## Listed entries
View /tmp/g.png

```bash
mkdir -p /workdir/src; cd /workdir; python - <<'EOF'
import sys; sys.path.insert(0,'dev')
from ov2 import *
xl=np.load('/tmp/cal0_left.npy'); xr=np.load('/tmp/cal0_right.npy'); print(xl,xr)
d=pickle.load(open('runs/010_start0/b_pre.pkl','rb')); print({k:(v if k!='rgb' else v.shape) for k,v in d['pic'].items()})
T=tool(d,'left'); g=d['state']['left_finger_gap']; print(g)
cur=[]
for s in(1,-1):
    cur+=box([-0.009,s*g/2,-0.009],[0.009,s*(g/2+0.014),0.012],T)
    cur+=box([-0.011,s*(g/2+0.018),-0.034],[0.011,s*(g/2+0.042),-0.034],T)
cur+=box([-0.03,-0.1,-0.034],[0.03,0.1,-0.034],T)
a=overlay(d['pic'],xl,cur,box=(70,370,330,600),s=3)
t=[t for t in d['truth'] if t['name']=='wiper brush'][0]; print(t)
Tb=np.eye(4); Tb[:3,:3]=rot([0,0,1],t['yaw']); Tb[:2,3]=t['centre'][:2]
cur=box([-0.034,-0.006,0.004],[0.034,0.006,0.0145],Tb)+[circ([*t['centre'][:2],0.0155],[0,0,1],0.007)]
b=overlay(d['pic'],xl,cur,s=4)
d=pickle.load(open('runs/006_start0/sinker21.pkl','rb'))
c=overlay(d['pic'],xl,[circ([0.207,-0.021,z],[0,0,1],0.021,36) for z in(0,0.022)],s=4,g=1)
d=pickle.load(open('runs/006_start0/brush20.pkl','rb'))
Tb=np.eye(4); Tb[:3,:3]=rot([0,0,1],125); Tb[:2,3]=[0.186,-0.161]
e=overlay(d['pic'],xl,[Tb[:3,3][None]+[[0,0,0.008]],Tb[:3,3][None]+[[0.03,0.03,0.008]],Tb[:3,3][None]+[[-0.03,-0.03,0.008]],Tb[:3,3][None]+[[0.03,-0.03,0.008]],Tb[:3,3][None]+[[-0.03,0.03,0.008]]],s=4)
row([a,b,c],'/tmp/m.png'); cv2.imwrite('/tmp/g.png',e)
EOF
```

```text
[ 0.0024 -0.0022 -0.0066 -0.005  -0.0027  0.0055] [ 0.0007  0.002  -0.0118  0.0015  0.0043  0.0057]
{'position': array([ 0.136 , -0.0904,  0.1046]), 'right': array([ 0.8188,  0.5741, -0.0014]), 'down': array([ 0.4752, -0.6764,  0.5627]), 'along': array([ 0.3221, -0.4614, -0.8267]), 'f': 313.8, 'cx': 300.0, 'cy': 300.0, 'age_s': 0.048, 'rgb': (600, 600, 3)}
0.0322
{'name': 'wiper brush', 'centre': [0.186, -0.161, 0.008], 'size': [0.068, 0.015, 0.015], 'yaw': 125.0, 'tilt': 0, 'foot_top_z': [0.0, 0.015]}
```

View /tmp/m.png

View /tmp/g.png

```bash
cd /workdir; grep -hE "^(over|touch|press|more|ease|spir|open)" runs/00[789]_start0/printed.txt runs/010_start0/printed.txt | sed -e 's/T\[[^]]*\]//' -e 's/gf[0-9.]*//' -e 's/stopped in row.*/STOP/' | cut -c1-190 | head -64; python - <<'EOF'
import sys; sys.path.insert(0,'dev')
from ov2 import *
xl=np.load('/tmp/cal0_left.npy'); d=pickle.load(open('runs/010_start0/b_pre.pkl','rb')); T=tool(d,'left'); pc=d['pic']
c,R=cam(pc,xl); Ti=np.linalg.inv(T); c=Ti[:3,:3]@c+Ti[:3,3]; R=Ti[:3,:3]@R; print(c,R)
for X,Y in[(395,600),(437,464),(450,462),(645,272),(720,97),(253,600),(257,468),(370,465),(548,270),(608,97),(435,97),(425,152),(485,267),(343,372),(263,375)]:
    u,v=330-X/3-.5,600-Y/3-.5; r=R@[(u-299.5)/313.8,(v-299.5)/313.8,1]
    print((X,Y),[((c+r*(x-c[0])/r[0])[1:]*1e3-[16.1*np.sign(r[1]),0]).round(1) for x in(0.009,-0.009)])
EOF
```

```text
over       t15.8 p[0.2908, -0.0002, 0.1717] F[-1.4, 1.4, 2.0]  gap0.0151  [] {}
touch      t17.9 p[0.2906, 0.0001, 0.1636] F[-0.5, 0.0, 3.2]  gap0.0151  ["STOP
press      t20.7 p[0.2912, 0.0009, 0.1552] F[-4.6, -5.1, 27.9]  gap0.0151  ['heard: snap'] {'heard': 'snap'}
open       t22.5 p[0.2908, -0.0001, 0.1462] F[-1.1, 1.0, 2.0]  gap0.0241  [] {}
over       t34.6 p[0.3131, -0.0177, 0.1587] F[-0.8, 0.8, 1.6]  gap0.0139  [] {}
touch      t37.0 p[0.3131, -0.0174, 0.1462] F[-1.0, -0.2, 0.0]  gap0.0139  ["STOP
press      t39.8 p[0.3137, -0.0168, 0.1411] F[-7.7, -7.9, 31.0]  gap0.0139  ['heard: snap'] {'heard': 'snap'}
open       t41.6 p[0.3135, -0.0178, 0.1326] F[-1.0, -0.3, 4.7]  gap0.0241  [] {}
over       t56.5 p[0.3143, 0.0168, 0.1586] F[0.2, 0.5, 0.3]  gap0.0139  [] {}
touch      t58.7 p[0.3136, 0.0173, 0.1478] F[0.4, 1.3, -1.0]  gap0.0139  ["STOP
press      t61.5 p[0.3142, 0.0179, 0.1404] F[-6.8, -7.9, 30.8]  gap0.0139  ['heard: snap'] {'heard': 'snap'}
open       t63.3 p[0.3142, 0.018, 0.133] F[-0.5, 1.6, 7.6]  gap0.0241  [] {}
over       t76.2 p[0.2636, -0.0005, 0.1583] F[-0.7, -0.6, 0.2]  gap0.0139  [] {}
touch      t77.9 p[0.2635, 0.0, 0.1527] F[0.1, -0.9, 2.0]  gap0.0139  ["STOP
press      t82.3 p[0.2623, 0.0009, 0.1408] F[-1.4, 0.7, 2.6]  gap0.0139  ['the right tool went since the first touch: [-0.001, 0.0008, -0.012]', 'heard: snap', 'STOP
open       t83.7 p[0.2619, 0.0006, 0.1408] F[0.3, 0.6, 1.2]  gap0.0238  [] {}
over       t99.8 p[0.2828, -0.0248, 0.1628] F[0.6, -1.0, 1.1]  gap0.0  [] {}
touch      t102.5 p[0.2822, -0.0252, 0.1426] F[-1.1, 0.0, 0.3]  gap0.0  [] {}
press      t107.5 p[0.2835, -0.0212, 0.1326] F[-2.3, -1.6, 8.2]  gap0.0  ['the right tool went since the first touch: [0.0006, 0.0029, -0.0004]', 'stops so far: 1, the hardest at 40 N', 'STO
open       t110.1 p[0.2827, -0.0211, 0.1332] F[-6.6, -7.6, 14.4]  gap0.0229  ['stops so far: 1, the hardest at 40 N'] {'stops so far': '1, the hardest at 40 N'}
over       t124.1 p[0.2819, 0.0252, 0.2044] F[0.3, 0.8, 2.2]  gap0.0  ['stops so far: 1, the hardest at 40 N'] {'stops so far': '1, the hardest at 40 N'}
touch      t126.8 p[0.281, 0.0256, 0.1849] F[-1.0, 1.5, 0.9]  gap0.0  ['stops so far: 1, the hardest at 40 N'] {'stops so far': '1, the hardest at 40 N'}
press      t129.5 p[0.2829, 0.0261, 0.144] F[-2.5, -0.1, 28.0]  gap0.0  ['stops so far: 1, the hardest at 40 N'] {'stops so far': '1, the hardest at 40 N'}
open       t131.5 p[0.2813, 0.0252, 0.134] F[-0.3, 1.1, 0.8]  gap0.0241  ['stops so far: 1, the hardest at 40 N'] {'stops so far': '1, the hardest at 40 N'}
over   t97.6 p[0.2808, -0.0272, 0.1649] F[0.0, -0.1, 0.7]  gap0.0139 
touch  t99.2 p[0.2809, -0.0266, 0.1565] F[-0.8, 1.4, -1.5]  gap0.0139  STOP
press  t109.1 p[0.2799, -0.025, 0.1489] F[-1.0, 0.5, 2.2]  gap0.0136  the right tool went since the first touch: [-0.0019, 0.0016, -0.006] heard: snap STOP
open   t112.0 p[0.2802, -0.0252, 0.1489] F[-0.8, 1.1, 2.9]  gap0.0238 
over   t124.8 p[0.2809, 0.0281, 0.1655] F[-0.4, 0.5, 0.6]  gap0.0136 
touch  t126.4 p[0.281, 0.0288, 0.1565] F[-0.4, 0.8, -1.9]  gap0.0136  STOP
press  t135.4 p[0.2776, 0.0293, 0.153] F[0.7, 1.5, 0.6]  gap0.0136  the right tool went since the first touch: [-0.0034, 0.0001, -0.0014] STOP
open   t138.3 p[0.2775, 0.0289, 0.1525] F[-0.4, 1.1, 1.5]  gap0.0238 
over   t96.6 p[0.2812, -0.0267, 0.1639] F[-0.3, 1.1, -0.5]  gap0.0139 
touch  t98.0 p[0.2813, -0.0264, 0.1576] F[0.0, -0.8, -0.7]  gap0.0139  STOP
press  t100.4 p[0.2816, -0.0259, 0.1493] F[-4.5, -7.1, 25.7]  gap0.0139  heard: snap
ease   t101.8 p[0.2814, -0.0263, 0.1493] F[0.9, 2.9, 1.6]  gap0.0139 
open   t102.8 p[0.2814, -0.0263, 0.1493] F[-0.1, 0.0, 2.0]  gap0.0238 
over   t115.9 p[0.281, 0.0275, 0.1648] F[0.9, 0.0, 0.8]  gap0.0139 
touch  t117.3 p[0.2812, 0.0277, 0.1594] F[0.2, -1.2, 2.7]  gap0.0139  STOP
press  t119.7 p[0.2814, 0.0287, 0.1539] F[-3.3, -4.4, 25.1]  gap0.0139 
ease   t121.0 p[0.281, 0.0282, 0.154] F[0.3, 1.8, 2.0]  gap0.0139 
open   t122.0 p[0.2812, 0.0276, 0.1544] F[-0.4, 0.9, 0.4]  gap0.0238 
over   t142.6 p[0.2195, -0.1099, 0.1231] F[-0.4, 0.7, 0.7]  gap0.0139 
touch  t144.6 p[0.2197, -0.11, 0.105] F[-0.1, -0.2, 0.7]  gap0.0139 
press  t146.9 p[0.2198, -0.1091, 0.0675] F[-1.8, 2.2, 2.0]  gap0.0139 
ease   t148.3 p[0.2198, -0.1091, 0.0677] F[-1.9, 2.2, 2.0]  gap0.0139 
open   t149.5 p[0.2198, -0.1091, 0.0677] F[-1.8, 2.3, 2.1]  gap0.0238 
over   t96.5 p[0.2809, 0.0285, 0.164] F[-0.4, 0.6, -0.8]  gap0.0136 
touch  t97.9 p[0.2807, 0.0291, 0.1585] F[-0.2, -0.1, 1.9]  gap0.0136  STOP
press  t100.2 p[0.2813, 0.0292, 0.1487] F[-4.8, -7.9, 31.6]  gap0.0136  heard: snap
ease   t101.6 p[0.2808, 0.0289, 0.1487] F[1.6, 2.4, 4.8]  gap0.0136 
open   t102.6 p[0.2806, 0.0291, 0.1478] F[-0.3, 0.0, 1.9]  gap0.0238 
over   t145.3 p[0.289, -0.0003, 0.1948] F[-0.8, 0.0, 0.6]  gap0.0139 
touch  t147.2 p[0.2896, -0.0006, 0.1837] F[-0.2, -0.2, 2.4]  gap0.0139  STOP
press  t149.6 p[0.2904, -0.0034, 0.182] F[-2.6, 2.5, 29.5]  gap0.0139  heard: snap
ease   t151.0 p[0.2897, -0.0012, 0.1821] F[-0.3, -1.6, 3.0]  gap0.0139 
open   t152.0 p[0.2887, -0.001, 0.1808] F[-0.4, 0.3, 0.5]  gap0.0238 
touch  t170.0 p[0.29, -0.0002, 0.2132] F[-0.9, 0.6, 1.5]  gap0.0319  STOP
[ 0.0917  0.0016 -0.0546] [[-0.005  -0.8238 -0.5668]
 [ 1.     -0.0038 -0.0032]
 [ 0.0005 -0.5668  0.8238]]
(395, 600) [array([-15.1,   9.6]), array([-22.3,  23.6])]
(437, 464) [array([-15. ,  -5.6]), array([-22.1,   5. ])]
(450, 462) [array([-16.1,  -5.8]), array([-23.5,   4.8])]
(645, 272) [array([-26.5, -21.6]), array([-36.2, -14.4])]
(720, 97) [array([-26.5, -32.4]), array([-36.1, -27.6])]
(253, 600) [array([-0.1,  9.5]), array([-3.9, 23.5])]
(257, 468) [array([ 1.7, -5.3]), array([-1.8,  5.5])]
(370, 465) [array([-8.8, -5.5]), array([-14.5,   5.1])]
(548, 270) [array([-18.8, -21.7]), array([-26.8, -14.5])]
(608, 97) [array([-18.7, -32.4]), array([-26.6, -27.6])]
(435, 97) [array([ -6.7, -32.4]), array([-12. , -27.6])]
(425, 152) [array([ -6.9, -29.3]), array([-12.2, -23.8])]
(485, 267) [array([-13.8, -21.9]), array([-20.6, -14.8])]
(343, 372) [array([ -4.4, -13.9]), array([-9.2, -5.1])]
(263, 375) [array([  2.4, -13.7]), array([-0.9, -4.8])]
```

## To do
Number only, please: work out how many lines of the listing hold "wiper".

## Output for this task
2